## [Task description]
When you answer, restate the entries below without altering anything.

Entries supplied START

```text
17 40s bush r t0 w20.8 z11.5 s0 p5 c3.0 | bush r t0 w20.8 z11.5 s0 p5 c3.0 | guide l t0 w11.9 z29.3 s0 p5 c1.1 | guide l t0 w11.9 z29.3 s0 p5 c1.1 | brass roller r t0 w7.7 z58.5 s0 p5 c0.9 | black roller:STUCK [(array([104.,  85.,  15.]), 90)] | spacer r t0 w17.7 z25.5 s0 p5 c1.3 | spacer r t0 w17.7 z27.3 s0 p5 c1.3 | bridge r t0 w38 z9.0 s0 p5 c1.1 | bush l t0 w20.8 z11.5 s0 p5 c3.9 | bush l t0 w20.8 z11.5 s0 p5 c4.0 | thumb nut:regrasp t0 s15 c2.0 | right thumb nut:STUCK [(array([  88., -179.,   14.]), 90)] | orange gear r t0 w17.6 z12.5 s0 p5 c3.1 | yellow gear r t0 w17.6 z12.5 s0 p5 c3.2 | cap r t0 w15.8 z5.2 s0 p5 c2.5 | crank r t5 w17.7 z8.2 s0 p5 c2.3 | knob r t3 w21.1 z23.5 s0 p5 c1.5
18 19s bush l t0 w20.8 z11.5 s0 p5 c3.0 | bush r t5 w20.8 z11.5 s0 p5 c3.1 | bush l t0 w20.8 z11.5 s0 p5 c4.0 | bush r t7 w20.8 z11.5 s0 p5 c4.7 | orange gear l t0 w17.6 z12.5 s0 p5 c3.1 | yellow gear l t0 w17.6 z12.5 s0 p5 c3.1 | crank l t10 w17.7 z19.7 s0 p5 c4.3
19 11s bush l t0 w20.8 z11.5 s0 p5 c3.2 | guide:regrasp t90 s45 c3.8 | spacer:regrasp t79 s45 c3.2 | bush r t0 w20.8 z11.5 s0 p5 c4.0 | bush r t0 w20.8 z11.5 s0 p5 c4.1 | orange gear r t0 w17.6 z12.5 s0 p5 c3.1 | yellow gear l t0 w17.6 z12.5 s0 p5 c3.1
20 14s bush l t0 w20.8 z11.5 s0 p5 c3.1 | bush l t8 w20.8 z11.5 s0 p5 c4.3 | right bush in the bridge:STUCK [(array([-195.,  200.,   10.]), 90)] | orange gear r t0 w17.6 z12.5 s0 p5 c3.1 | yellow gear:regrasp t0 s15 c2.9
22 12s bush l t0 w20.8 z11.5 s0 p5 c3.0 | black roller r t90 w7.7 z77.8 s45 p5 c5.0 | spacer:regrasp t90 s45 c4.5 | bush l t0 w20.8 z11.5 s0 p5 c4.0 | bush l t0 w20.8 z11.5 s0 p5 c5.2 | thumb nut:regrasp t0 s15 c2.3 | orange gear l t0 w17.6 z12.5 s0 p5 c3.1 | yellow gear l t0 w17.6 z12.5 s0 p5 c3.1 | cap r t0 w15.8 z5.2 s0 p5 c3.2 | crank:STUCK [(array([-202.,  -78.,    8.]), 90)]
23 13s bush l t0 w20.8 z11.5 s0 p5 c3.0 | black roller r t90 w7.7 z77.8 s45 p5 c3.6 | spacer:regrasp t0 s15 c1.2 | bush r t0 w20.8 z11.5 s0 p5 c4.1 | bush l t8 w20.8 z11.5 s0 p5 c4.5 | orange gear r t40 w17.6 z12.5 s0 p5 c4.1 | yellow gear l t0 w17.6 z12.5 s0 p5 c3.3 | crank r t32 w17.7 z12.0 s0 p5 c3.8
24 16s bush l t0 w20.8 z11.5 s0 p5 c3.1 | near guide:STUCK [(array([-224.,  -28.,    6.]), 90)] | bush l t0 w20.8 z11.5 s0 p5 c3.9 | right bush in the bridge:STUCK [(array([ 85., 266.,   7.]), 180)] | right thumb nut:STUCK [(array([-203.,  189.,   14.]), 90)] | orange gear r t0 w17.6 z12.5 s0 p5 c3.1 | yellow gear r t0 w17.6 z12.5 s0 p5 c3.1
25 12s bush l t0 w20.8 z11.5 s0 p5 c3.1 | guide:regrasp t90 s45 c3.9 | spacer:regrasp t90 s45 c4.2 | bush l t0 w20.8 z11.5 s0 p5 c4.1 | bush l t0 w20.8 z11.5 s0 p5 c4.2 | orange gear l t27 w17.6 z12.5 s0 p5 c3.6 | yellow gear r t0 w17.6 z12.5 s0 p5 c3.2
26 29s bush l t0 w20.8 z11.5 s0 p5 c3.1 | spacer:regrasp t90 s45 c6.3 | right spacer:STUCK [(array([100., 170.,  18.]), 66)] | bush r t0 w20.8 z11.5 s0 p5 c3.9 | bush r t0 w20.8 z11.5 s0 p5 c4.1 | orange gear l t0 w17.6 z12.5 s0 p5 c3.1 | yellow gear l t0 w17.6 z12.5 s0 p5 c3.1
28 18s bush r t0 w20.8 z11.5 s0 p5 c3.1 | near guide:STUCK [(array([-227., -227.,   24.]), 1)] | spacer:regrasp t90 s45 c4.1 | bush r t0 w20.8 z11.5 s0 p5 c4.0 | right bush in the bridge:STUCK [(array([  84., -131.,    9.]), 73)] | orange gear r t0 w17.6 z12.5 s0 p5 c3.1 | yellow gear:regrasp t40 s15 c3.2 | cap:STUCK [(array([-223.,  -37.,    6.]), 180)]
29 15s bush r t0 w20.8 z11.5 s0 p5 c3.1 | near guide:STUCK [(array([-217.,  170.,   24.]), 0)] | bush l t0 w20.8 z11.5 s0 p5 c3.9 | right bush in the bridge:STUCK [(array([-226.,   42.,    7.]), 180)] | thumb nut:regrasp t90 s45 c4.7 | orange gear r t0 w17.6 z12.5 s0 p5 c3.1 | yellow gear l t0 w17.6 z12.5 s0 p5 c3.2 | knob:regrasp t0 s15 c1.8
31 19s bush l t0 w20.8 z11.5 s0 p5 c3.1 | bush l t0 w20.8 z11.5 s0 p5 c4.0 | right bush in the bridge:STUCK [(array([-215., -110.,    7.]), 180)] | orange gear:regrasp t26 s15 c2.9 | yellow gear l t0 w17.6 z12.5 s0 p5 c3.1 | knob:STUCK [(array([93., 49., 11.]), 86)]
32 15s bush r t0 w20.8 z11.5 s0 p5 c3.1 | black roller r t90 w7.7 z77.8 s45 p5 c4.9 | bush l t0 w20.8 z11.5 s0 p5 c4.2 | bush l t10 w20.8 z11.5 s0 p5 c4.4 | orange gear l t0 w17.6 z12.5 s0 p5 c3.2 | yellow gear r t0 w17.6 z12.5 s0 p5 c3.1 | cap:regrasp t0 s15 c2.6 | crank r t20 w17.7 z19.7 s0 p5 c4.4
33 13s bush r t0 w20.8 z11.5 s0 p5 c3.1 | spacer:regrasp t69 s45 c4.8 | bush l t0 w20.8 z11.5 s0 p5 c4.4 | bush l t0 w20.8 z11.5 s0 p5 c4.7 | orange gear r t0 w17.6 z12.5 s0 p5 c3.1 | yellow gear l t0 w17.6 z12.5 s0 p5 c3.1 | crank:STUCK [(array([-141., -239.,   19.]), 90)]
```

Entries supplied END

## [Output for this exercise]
```text
17 40s bush r t0 w20.8 z11.5 s0 p5 c3.0 | bush r t0 w20.8 z11.5 s0 p5 c3.0 | guide l t0 w11.9 z29.3 s0 p5 c1.1 | guide l t0 w11.9 z29.3 s0 p5 c1.1 | brass roller r t0 w7.7 z58.5 s0 p5 c0.9 | black roller:STUCK [(array([104.,  85.,  15.]), 90)] | spacer r t0 w17.7 z25.5 s0 p5 c1.3 | spacer r t0 w17.7 z27.3 s0 p5 c1.3 | bridge r t0 w38 z9.0 s0 p5 c1.1 | bush l t0 w20.8 z11.5 s0 p5 c3.9 | bush l t0 w20.8 z11.5 s0 p5 c4.0 | thumb nut:regrasp t0 s15 c2.0 | right thumb nut:STUCK [(array([  88., -179.,   14.]), 90)] | orange gear r t0 w17.6 z12.5 s0 p5 c3.1 | yellow gear r t0 w17.6 z12.5 s0 p5 c3.2 | cap r t0 w15.8 z5.2 s0 p5 c2.5 | crank r t5 w17.7 z8.2 s0 p5 c2.3 | knob r t3 w21.1 z23.5 s0 p5 c1.5
18 19s bush l t0 w20.8 z11.5 s0 p5 c3.0 | bush r t5 w20.8 z11.5 s0 p5 c3.1 | bush l t0 w20.8 z11.5 s0 p5 c4.0 | bush r t7 w20.8 z11.5 s0 p5 c4.7 | orange gear l t0 w17.6 z12.5 s0 p5 c3.1 | yellow gear l t0 w17.6 z12.5 s0 p5 c3.1 | crank l t10 w17.7 z19.7 s0 p5 c4.3
19 11s bush l t0 w20.8 z11.5 s0 p5 c3.2 | guide:regrasp t90 s45 c3.8 | spacer:regrasp t79 s45 c3.2 | bush r t0 w20.8 z11.5 s0 p5 c4.0 | bush r t0 w20.8 z11.5 s0 p5 c4.1 | orange gear r t0 w17.6 z12.5 s0 p5 c3.1 | yellow gear l t0 w17.6 z12.5 s0 p5 c3.1
20 14s bush l t0 w20.8 z11.5 s0 p5 c3.1 | bush l t8 w20.8 z11.5 s0 p5 c4.3 | right bush in the bridge:STUCK [(array([-195.,  200.,   10.]), 90)] | orange gear r t0 w17.6 z12.5 s0 p5 c3.1 | yellow gear:regrasp t0 s15 c2.9
22 12s bush l t0 w20.8 z11.5 s0 p5 c3.0 | black roller r t90 w7.7 z77.8 s45 p5 c5.0 | spacer:regrasp t90 s45 c4.5 | bush l t0 w20.8 z11.5 s0 p5 c4.0 | bush l t0 w20.8 z11.5 s0 p5 c5.2 | thumb nut:regrasp t0 s15 c2.3 | orange gear l t0 w17.6 z12.5 s0 p5 c3.1 | yellow gear l t0 w17.6 z12.5 s0 p5 c3.1 | cap r t0 w15.8 z5.2 s0 p5 c3.2 | crank:STUCK [(array([-202.,  -78.,    8.]), 90)]
23 13s bush l t0 w20.8 z11.5 s0 p5 c3.0 | black roller r t90 w7.7 z77.8 s45 p5 c3.6 | spacer:regrasp t0 s15 c1.2 | bush r t0 w20.8 z11.5 s0 p5 c4.1 | bush l t8 w20.8 z11.5 s0 p5 c4.5 | orange gear r t40 w17.6 z12.5 s0 p5 c4.1 | yellow gear l t0 w17.6 z12.5 s0 p5 c3.3 | crank r t32 w17.7 z12.0 s0 p5 c3.8
24 16s bush l t0 w20.8 z11.5 s0 p5 c3.1 | near guide:STUCK [(array([-224.,  -28.,    6.]), 90)] | bush l t0 w20.8 z11.5 s0 p5 c3.9 | right bush in the bridge:STUCK [(array([ 85., 266.,   7.]), 180)] | right thumb nut:STUCK [(array([-203.,  189.,   14.]), 90)] | orange gear r t0 w17.6 z12.5 s0 p5 c3.1 | yellow gear r t0 w17.6 z12.5 s0 p5 c3.1
25 12s bush l t0 w20.8 z11.5 s0 p5 c3.1 | guide:regrasp t90 s45 c3.9 | spacer:regrasp t90 s45 c4.2 | bush l t0 w20.8 z11.5 s0 p5 c4.1 | bush l t0 w20.8 z11.5 s0 p5 c4.2 | orange gear l t27 w17.6 z12.5 s0 p5 c3.6 | yellow gear r t0 w17.6 z12.5 s0 p5 c3.2
26 29s bush l t0 w20.8 z11.5 s0 p5 c3.1 | spacer:regrasp t90 s45 c6.3 | right spacer:STUCK [(array([100., 170.,  18.]), 66)] | bush r t0 w20.8 z11.5 s0 p5 c3.9 | bush r t0 w20.8 z11.5 s0 p5 c4.1 | orange gear l t0 w17.6 z12.5 s0 p5 c3.1 | yellow gear l t0 w17.6 z12.5 s0 p5 c3.1
28 18s bush r t0 w20.8 z11.5 s0 p5 c3.1 | near guide:STUCK [(array([-227., -227.,   24.]), 1)] | spacer:regrasp t90 s45 c4.1 | bush r t0 w20.8 z11.5 s0 p5 c4.0 | right bush in the bridge:STUCK [(array([  84., -131.,    9.]), 73)] | orange gear r t0 w17.6 z12.5 s0 p5 c3.1 | yellow gear:regrasp t40 s15 c3.2 | cap:STUCK [(array([-223.,  -37.,    6.]), 180)]
29 15s bush r t0 w20.8 z11.5 s0 p5 c3.1 | near guide:STUCK [(array([-217.,  170.,   24.]), 0)] | bush l t0 w20.8 z11.5 s0 p5 c3.9 | right bush in the bridge:STUCK [(array([-226.,   42.,    7.]), 180)] | thumb nut:regrasp t90 s45 c4.7 | orange gear r t0 w17.6 z12.5 s0 p5 c3.1 | yellow gear l t0 w17.6 z12.5 s0 p5 c3.2 | knob:regrasp t0 s15 c1.8
31 19s bush l t0 w20.8 z11.5 s0 p5 c3.1 | bush l t0 w20.8 z11.5 s0 p5 c4.0 | right bush in the bridge:STUCK [(array([-215., -110.,    7.]), 180)] | orange gear:regrasp t26 s15 c2.9 | yellow gear l t0 w17.6 z12.5 s0 p5 c3.1 | knob:STUCK [(array([93., 49., 11.]), 86)]
32 15s bush r t0 w20.8 z11.5 s0 p5 c3.1 | black roller r t90 w7.7 z77.8 s45 p5 c4.9 | bush l t0 w20.8 z11.5 s0 p5 c4.2 | bush l t10 w20.8 z11.5 s0 p5 c4.4 | orange gear l t0 w17.6 z12.5 s0 p5 c3.2 | yellow gear r t0 w17.6 z12.5 s0 p5 c3.1 | cap:regrasp t0 s15 c2.6 | crank r t20 w17.7 z19.7 s0 p5 c4.4
33 13s bush r t0 w20.8 z11.5 s0 p5 c3.1 | spacer:regrasp t69 s45 c4.8 | bush l t0 w20.8 z11.5 s0 p5 c4.4 | bush l t0 w20.8 z11.5 s0 p5 c4.7 | orange gear r t0 w17.6 z12.5 s0 p5 c3.1 | yellow gear l t0 w17.6 z12.5 s0 p5 c3.1 | crank:STUCK [(array([-141., -239.,   19.]), 90)]
```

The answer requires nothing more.